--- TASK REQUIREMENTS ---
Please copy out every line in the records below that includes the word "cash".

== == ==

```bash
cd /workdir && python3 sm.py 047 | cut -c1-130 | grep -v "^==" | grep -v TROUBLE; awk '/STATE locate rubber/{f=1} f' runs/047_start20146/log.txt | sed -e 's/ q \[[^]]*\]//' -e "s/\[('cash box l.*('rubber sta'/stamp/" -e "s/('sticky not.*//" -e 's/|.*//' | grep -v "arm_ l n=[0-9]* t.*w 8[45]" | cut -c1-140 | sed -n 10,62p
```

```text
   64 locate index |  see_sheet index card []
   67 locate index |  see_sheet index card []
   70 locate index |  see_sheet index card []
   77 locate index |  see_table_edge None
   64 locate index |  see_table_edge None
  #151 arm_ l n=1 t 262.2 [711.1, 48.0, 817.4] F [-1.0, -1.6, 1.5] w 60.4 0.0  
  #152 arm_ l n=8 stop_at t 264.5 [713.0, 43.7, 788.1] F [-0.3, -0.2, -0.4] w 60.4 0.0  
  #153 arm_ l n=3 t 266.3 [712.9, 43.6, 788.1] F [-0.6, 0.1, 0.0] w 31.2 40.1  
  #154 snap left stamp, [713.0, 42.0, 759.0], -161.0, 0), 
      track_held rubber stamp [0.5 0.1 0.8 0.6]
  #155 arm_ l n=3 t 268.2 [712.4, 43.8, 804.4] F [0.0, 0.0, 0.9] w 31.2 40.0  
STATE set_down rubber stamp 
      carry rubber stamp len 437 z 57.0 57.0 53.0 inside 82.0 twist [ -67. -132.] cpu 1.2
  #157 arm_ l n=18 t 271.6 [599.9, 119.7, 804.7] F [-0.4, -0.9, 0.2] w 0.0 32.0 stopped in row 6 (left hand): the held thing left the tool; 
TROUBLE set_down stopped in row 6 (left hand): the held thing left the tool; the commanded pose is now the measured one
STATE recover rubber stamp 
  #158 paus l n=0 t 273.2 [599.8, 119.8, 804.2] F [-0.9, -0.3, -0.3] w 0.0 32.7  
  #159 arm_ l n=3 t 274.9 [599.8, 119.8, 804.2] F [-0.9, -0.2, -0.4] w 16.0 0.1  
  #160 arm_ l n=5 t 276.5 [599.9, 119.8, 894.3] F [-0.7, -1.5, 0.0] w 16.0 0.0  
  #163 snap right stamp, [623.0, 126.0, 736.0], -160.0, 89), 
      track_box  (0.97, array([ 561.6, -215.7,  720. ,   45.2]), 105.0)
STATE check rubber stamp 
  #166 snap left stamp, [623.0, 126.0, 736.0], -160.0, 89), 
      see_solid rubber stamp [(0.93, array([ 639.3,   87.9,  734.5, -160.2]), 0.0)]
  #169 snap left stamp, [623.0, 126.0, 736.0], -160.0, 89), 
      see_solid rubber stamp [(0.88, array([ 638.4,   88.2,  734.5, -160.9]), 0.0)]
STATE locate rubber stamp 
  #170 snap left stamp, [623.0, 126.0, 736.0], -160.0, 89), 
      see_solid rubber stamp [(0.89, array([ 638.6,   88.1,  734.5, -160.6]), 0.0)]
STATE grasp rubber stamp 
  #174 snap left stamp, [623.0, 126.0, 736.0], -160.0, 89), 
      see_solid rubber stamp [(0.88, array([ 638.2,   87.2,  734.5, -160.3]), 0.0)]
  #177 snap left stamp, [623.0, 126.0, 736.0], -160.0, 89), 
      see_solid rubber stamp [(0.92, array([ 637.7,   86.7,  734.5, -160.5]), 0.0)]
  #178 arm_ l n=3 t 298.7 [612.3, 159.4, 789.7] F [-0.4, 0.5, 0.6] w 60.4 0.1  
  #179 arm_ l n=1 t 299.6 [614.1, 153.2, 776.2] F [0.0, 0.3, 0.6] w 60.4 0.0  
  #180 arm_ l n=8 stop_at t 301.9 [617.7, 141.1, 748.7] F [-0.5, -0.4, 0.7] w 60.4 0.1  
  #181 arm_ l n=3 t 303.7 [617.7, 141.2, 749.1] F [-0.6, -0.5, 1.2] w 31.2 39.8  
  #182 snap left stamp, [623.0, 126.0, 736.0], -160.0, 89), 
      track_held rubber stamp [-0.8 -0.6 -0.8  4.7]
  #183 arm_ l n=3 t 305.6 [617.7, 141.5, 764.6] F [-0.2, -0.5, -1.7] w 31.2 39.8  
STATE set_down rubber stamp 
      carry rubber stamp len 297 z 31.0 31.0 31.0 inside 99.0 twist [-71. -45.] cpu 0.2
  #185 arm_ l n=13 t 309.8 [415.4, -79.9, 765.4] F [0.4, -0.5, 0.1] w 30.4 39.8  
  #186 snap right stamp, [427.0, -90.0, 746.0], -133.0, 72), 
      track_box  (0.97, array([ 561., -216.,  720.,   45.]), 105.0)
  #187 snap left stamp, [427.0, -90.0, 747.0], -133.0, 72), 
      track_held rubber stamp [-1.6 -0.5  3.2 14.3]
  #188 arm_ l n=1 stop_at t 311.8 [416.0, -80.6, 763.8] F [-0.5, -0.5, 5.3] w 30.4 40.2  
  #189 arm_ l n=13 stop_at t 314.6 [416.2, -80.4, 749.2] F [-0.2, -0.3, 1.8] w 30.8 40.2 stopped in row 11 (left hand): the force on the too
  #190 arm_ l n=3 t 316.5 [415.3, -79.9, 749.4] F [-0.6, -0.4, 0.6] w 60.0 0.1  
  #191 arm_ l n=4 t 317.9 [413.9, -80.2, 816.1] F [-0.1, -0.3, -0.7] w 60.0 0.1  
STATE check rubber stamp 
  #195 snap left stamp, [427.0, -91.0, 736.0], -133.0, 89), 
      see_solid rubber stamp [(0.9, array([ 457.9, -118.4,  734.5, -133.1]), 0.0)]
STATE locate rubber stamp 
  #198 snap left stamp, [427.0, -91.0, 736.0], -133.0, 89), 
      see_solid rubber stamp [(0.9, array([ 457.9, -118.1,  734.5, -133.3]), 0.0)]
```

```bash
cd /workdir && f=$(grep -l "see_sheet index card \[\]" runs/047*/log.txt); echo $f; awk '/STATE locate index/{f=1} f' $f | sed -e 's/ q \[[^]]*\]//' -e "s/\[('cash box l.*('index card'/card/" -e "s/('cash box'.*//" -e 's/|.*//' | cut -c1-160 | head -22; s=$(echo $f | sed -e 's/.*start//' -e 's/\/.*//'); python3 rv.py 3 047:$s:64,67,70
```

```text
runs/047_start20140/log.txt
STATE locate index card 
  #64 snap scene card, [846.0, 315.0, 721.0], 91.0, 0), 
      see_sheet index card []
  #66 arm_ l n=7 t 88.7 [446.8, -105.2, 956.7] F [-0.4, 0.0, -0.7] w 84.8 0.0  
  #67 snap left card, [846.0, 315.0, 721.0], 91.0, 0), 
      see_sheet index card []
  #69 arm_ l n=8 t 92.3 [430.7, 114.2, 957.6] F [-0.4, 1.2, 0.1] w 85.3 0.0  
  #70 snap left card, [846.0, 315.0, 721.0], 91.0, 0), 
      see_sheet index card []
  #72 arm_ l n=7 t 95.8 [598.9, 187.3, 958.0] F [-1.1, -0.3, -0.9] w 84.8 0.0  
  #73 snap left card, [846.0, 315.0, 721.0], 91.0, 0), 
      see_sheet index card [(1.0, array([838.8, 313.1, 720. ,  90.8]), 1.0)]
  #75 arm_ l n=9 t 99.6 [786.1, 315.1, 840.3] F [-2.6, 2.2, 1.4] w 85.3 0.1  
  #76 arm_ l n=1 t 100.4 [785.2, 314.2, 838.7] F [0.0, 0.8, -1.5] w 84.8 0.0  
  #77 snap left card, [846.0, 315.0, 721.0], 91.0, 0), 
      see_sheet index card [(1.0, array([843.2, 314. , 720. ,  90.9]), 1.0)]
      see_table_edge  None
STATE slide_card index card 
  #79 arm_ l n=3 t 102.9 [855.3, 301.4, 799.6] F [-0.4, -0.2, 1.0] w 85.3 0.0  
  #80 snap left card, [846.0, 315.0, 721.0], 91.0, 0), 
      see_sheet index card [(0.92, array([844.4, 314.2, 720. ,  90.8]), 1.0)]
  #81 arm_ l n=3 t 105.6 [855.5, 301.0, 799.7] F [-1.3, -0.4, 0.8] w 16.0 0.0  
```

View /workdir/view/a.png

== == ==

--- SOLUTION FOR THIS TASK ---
cd /workdir && python3 sm.py 047 | cut -c1-130 | grep -v "^==" | grep -v TROUBLE; awk '/STATE locate rubber/{f=1} f' runs/047_start20146/log.txt | sed -e 's/ q \[[^]]*\]//' -e "s/\[('cash box l.*('rubber sta'/stamp/" -e "s/('sticky not.*//" -e 's/|.*//' | grep -v "arm_ l n=[0-9]* t.*w 8[45]" | cut -c1-140 | sed -n 10,62p
cd /workdir && f=$(grep -l "see_sheet index card \[\]" runs/047*/log.txt); echo $f; awk '/STATE locate index/{f=1} f' $f | sed -e 's/ q \[[^]]*\]//' -e "s/\[('cash box l.*('index card'/card/" -e "s/('cash box'.*//" -e 's/|.*//' | cut -c1-160 | head -22; s=$(echo $f | sed -e 's/.*start//' -e 's/\/.*//'); python3 rv.py 3 047:$s:64,67,70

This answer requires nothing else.